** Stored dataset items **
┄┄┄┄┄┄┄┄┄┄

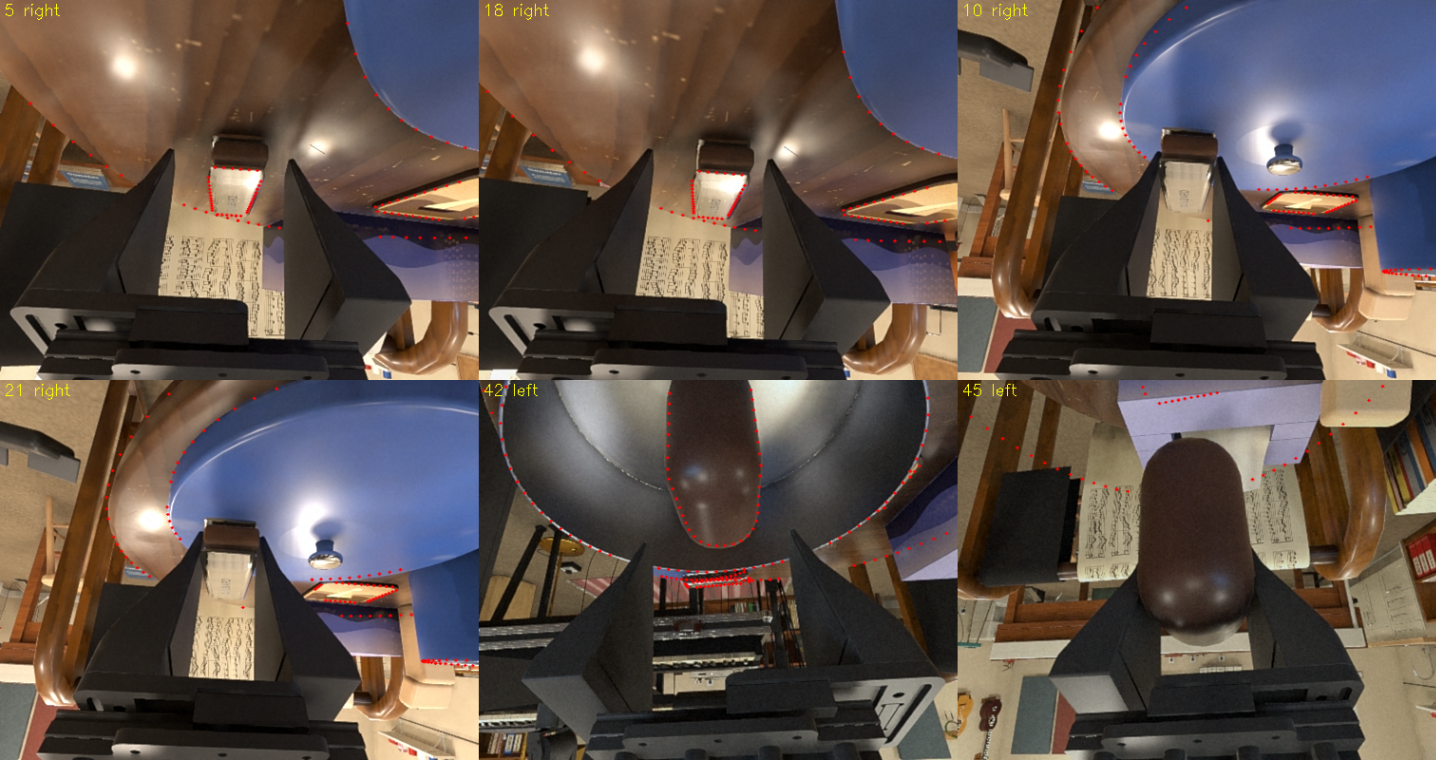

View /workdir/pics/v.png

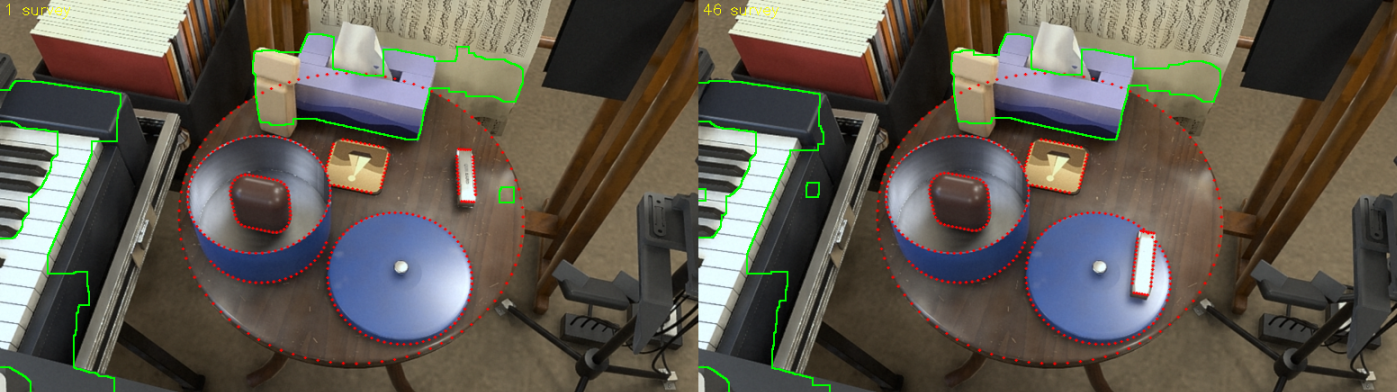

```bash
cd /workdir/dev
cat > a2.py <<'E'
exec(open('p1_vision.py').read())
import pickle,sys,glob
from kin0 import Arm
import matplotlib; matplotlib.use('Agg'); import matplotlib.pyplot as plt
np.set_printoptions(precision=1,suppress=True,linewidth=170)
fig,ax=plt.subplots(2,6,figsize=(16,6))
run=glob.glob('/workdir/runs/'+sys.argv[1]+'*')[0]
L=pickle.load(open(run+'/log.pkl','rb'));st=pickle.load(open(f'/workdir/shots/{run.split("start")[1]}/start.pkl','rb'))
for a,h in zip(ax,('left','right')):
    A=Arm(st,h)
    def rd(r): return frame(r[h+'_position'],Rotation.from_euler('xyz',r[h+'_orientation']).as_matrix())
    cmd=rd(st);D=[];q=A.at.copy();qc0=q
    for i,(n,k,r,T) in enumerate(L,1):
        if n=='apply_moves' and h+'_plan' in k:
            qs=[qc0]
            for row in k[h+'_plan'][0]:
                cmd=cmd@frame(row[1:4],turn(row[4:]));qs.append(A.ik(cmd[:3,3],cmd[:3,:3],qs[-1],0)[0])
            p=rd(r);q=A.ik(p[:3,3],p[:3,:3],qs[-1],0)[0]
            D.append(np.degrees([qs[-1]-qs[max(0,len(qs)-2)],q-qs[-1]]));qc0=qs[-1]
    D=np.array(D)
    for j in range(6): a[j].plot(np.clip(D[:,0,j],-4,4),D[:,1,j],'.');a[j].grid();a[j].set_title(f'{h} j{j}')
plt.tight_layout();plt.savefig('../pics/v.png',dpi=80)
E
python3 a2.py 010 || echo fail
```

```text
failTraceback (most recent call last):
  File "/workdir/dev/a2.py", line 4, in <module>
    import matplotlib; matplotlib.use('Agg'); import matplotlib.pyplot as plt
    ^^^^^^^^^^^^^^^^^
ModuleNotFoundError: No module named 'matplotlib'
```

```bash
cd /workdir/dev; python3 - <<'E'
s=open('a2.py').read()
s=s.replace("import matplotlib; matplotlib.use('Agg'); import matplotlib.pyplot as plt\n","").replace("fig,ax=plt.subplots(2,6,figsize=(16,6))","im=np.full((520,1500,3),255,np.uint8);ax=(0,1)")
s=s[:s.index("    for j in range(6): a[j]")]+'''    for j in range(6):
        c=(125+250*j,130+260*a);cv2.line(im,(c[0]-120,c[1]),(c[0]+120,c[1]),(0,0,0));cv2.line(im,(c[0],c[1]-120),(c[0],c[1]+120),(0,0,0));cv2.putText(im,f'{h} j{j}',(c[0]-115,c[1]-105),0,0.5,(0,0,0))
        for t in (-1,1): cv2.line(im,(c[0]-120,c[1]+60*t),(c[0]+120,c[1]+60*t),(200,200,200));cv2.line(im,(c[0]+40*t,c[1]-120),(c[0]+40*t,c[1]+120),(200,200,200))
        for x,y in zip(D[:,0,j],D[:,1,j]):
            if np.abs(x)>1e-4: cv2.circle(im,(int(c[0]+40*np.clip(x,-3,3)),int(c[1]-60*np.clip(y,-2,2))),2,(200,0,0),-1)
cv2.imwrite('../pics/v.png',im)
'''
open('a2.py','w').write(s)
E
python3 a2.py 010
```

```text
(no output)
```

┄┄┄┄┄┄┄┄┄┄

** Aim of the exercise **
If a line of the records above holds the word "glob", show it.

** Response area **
import pickle,sys,glob
run=glob.glob('/workdir/runs/'+sys.argv[1]+'*')[0]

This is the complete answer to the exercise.